United States Board of Tax Appeals
12 B.T.A. 569; 1928 BTA LEXIS 3510;
June 13, 1928, Promulgated

*3510 1. Valid consents in writing having extended the time for assessment of 1918 taxes beyond the time this appeal was filed, February 22, 1926, assessment and collection held not barred in view of section 278(d), Revenue Act of 1924.

2. Where petitioner in 1923 paid damages for infringement of a patent in 1918, no fund being set aside for payment of such in 1918, and liability having been contested, held that this payment is not deductible as a loss for the year 1918.
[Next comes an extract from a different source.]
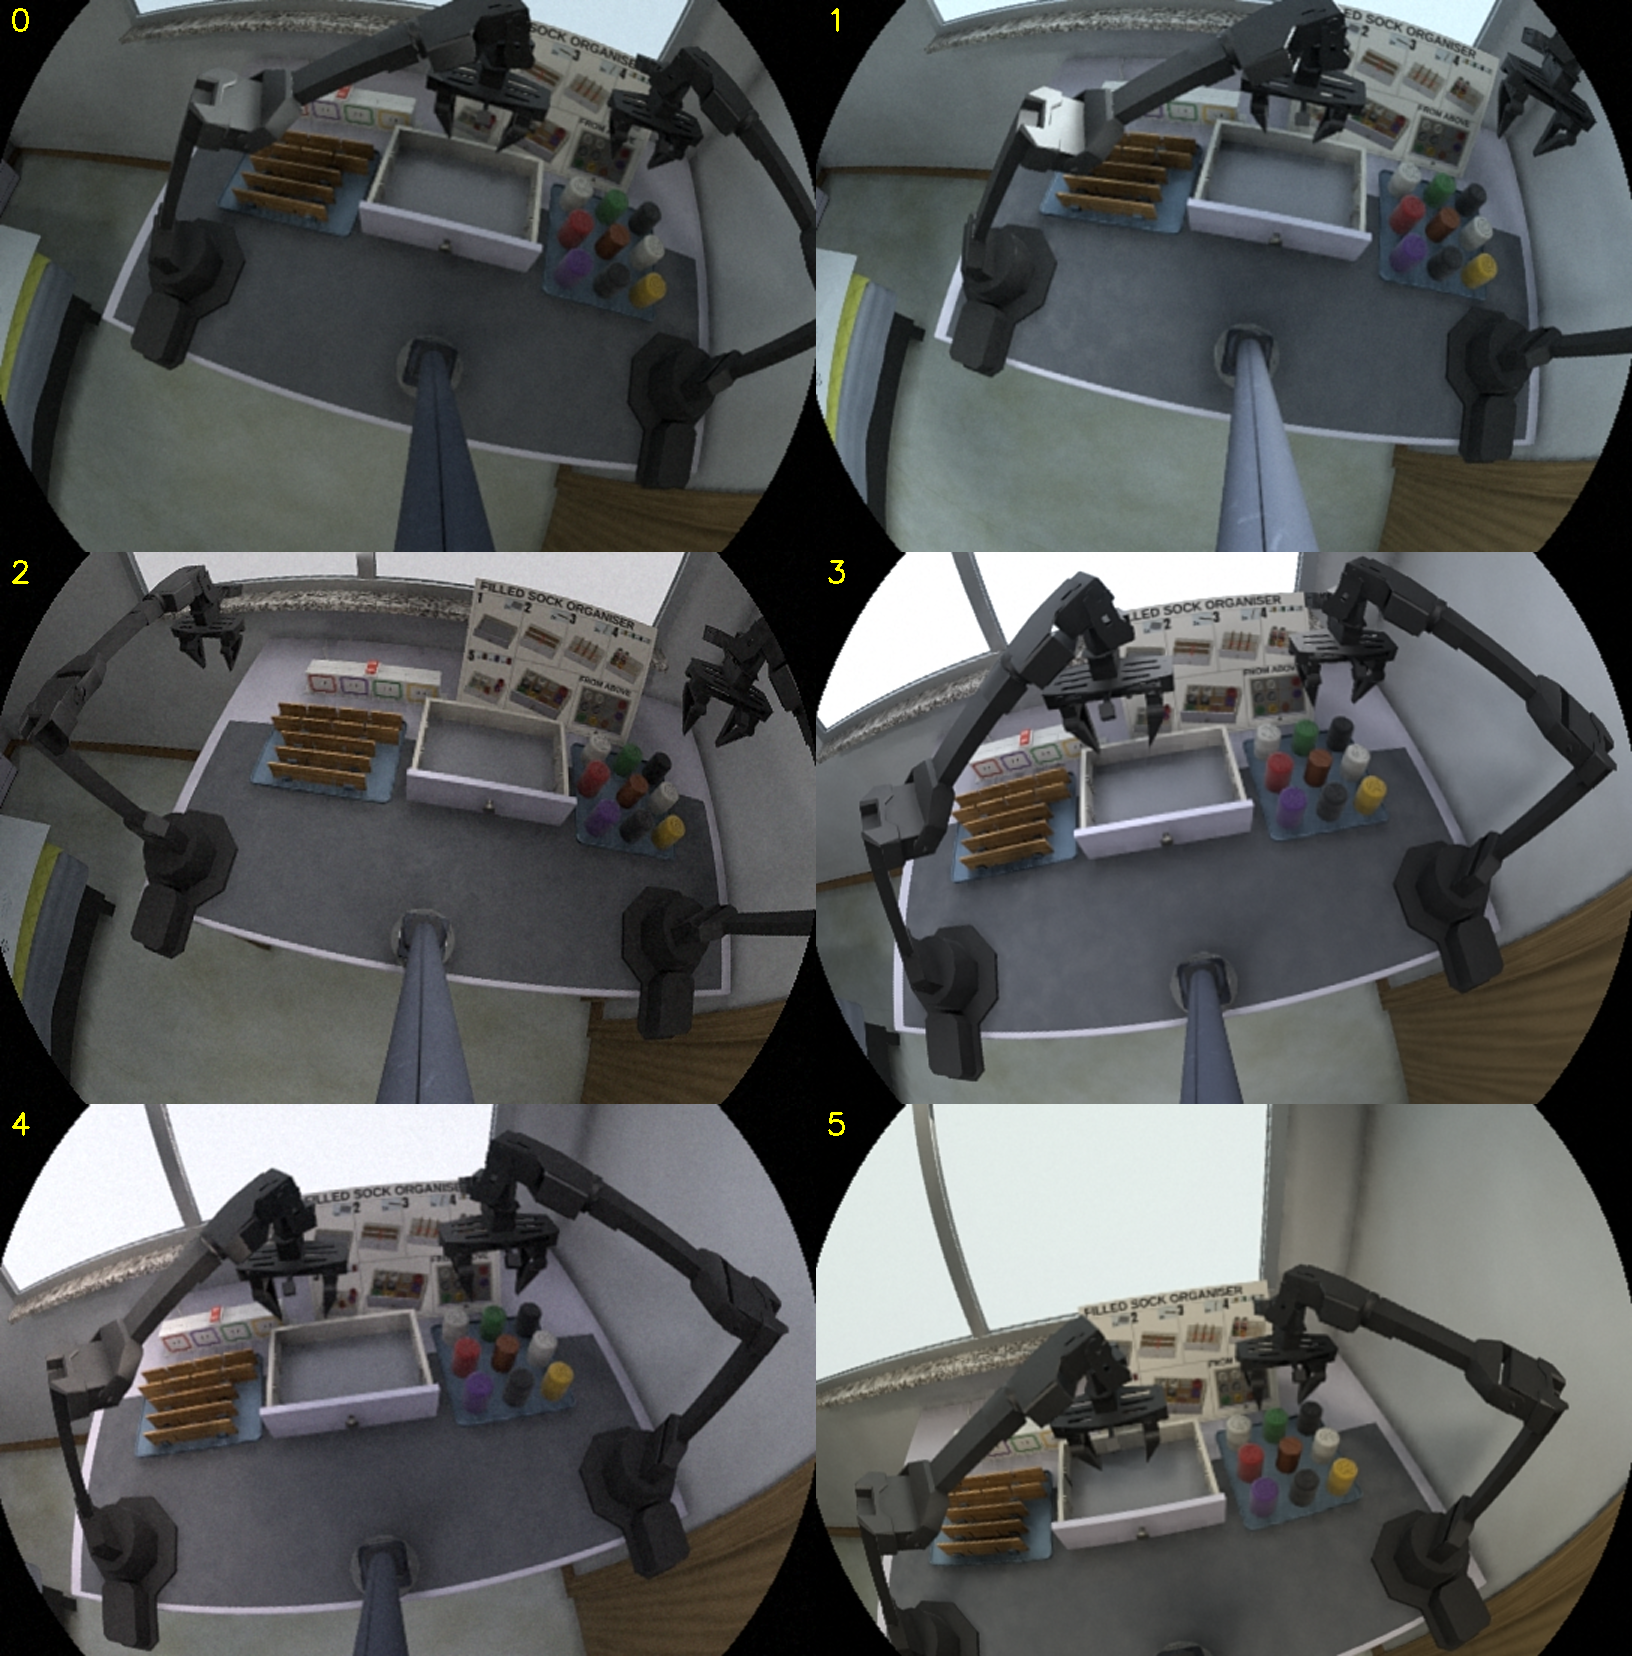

H. A. Mihills, C.P.A., for the petitioner.
Orris Bennett, Esq., and Hartford Allen, Esq., for the respondent.

SIEFKIN

*569 This is a proceeding for the redetermination of a deficiency in income and profits taxes for the fiscal year ended June 30, 1918, asserted by the respondent in the amount of $92,825.78. The issues raised are whether the petitioner was entitled to a deduction on account of a loss resulting from a lawsuit for patent infringement, and whether the collection of the deficiency is now barred or was barred at the time part of the deficiency was paid by the petitioner.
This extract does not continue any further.